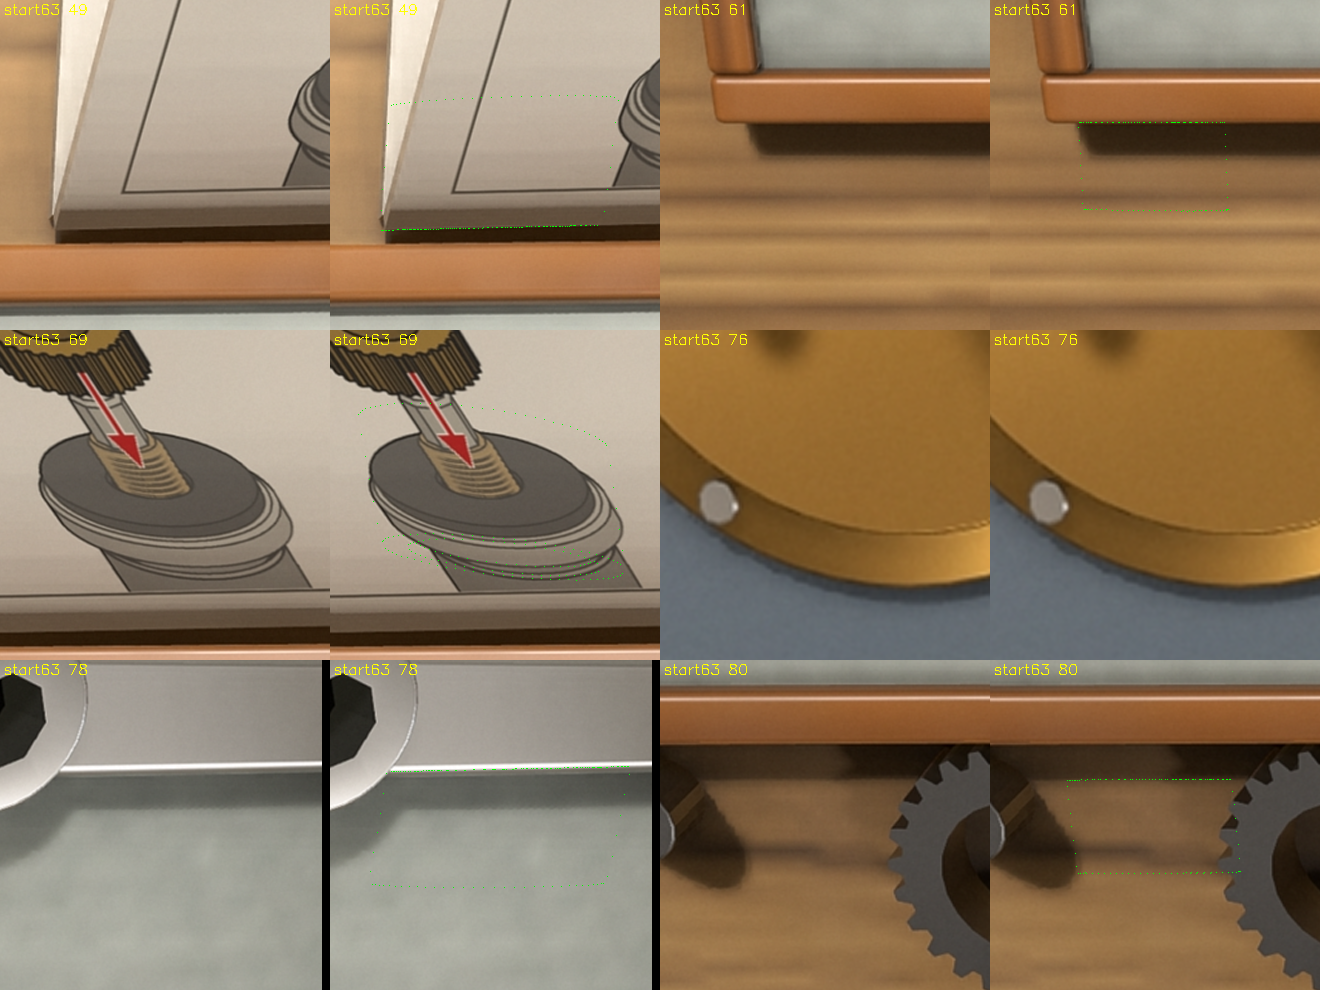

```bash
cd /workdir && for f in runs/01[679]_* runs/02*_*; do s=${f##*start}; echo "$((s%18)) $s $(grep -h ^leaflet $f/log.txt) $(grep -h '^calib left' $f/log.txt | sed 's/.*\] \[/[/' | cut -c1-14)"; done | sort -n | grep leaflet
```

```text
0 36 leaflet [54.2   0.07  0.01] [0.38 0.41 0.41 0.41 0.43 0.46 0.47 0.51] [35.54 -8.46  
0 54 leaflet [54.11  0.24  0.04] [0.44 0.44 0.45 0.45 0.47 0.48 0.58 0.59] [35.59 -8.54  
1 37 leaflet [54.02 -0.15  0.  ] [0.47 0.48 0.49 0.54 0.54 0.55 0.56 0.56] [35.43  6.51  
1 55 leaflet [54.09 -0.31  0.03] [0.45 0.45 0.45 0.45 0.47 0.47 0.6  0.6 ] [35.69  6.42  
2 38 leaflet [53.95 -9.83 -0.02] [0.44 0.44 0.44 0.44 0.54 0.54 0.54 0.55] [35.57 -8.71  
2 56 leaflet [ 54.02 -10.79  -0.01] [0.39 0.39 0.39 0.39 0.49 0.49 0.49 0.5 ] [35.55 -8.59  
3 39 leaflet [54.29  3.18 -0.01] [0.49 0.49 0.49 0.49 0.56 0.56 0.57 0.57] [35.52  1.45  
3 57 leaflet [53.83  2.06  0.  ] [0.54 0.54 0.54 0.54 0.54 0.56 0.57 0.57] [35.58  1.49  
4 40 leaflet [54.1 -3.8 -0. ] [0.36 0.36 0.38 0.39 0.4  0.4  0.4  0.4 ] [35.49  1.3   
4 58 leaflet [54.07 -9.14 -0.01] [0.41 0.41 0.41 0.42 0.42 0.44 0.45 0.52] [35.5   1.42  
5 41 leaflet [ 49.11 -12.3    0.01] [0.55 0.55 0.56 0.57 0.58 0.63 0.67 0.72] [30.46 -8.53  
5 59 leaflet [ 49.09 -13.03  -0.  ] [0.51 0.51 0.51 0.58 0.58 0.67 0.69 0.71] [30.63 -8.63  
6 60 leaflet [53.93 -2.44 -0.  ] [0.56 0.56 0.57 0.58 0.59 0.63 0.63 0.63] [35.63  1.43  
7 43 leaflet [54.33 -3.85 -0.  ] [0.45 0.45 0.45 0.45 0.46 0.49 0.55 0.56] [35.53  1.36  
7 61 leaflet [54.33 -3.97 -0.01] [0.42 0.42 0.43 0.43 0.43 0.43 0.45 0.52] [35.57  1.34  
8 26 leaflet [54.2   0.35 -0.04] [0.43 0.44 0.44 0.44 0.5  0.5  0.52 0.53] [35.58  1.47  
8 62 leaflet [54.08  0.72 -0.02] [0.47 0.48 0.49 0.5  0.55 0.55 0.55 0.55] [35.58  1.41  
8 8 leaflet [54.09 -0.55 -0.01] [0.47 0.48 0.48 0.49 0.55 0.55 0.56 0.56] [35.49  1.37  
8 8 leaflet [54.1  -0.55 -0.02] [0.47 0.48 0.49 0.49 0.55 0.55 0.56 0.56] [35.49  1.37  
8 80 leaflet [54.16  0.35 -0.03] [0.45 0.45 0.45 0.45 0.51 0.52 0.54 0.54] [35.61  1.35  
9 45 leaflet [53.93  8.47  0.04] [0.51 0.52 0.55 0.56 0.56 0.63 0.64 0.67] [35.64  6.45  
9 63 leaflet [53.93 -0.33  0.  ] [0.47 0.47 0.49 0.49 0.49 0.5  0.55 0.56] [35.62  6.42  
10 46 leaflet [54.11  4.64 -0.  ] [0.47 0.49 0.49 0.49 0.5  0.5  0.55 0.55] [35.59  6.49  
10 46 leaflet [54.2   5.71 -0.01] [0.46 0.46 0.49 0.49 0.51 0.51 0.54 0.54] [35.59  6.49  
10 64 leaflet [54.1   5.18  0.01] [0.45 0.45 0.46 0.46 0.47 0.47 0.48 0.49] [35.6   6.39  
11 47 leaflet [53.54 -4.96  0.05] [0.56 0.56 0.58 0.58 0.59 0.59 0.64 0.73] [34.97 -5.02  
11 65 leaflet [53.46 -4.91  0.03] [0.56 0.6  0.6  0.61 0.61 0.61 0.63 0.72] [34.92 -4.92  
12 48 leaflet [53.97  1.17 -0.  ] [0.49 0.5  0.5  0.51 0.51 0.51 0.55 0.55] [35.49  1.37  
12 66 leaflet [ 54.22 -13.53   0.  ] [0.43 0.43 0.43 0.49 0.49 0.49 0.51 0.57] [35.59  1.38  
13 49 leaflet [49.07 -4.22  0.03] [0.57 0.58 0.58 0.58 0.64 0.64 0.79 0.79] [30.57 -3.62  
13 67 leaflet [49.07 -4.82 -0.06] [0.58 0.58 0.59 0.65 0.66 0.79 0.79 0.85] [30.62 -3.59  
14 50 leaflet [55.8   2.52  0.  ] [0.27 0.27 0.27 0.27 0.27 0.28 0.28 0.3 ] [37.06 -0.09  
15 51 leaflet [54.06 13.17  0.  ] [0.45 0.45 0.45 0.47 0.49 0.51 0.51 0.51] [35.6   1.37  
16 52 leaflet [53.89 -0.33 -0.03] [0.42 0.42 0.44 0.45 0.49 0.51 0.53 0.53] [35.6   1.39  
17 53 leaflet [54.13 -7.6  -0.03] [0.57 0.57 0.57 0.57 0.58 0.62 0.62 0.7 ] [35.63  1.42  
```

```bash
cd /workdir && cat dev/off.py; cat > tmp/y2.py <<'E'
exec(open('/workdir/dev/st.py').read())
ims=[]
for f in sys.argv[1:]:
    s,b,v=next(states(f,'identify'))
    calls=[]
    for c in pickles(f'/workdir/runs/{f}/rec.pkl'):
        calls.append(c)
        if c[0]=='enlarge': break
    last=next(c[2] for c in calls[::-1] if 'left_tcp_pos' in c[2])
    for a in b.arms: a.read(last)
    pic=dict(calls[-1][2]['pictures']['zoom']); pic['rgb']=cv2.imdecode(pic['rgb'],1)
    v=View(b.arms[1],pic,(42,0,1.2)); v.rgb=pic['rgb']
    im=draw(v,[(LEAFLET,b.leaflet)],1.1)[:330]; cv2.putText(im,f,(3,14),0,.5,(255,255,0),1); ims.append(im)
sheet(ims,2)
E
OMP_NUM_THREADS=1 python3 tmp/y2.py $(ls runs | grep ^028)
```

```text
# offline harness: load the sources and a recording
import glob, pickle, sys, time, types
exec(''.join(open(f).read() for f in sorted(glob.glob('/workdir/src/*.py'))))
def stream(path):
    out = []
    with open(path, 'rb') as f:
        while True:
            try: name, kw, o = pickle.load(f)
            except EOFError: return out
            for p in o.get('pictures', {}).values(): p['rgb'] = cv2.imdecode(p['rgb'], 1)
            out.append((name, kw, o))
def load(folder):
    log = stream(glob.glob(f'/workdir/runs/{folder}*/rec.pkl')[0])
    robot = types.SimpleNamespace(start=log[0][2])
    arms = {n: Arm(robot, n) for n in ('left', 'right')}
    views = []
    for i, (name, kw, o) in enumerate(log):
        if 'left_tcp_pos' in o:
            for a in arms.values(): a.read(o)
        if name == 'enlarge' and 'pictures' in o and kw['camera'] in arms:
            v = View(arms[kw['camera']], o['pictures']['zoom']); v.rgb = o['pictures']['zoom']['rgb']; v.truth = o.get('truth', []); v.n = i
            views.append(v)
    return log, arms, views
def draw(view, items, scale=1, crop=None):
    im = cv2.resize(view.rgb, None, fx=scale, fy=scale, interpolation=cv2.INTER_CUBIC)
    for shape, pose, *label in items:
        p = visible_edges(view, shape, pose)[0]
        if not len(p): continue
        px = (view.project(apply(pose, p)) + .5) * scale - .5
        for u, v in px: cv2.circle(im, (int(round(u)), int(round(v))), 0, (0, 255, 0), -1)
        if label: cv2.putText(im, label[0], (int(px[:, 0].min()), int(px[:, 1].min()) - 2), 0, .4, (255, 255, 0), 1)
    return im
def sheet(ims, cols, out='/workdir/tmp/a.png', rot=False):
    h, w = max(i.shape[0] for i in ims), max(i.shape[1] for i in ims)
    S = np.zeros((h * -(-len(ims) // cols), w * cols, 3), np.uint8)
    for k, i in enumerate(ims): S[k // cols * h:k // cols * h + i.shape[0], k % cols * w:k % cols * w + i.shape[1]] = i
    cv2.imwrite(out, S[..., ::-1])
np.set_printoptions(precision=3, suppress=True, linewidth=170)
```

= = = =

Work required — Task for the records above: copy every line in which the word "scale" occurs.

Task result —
def draw(view, items, scale=1, crop=None):
    im = cv2.resize(view.rgb, None, fx=scale, fy=scale, interpolation=cv2.INTER_CUBIC)
        px = (view.project(apply(pose, p)) + .5) * scale - .5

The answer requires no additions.